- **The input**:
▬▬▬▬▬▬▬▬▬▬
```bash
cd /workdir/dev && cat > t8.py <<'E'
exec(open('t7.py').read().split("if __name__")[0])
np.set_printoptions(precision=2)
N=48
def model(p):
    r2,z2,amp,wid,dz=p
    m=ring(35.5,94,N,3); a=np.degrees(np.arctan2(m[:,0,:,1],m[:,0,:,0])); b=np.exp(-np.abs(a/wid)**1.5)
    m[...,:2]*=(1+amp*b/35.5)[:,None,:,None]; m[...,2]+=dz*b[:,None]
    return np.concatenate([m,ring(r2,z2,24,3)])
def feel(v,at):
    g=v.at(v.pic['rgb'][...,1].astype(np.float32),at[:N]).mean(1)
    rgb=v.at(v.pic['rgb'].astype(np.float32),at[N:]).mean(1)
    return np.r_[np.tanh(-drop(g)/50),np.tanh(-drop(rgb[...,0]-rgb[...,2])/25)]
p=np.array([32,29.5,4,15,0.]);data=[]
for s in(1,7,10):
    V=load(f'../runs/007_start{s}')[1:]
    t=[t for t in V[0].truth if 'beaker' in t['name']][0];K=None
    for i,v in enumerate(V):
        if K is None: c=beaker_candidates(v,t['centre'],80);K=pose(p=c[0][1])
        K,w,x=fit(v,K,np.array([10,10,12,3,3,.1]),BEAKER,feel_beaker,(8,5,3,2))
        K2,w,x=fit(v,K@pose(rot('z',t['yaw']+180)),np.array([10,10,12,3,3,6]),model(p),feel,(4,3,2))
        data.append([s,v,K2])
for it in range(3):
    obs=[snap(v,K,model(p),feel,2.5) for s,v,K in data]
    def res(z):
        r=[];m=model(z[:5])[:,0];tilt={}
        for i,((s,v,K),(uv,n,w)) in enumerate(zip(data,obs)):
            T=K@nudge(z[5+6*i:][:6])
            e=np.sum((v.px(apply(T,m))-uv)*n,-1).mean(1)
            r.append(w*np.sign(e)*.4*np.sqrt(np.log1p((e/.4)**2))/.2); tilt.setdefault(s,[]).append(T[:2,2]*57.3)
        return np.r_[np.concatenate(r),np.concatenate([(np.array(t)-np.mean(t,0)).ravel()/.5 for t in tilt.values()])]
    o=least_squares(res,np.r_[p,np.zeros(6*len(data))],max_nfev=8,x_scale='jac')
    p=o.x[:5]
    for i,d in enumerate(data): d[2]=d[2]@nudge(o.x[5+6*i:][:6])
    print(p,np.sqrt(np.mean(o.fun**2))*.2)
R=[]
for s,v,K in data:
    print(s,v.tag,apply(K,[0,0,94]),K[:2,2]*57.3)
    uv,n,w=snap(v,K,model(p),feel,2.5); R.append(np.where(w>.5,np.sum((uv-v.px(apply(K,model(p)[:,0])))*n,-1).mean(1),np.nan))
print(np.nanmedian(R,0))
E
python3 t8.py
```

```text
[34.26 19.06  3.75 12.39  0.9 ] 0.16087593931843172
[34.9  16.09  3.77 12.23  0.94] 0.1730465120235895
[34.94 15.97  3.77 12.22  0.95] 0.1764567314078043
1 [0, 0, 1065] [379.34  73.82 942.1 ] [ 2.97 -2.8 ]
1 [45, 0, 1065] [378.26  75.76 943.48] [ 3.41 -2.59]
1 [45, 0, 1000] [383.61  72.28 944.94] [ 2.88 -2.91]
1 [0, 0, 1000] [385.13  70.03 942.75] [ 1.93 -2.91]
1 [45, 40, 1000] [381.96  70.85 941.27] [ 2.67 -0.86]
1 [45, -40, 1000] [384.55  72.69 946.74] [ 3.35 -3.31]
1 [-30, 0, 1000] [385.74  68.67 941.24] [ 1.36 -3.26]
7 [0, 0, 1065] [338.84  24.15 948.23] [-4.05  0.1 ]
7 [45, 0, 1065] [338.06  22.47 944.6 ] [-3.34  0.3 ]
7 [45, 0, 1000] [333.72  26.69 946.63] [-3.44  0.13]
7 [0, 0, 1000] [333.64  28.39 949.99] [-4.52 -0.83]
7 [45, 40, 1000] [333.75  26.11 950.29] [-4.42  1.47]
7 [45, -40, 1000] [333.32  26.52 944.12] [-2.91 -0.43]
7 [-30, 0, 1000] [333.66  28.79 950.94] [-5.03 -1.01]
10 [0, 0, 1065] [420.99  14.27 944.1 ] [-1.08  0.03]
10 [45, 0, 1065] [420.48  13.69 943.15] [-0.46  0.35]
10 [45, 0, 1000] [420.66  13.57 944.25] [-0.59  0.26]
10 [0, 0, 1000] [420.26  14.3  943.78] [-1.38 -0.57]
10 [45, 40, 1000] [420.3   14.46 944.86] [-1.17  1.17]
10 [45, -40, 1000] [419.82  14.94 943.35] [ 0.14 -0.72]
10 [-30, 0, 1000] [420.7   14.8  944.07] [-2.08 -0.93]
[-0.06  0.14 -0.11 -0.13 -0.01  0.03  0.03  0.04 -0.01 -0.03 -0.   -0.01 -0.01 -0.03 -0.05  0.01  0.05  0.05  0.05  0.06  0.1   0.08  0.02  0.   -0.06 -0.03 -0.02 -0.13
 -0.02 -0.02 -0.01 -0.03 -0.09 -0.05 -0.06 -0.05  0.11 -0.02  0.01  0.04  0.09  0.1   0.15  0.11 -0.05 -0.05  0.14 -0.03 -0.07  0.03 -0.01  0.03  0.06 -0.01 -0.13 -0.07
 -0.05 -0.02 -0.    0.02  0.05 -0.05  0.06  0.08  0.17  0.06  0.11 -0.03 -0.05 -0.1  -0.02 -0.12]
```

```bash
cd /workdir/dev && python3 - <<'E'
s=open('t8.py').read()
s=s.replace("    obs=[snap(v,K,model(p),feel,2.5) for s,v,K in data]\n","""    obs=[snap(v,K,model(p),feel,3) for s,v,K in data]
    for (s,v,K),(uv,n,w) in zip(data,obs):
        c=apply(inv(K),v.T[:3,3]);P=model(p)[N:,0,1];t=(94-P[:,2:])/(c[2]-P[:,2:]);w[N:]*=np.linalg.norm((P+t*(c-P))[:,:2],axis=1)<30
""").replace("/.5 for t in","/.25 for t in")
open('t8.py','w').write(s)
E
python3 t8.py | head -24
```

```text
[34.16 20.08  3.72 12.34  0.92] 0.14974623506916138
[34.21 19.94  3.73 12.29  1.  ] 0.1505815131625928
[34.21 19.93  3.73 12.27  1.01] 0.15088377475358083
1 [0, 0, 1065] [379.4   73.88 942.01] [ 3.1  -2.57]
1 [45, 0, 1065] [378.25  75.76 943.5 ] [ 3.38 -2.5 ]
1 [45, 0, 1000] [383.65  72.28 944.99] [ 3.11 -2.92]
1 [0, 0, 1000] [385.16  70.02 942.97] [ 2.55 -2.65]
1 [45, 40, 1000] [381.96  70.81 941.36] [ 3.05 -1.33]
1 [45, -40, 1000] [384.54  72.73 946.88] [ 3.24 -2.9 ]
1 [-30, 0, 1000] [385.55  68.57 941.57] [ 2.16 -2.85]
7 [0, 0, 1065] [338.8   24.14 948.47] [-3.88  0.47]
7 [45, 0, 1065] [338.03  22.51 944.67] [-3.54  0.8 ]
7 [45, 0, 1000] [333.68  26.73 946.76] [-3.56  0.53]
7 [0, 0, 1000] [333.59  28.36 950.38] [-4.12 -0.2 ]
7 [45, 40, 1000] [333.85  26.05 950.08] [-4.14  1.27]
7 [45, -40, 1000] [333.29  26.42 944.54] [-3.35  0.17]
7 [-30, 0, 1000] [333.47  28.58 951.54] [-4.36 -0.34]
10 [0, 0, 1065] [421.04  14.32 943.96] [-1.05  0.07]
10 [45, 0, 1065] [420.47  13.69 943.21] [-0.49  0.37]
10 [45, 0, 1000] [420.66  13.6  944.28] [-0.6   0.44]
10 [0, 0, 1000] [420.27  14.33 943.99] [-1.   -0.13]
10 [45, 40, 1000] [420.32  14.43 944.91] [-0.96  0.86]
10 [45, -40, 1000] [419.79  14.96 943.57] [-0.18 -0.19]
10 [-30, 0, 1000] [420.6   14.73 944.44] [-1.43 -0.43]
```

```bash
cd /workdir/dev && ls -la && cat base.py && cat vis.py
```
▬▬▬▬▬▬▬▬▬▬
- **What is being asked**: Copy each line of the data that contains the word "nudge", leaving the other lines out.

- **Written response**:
            T=K@nudge(z[5+6*i:][:6])
    for i,d in enumerate(data): d[2]=d[2]@nudge(o.x[5+6*i:][:6])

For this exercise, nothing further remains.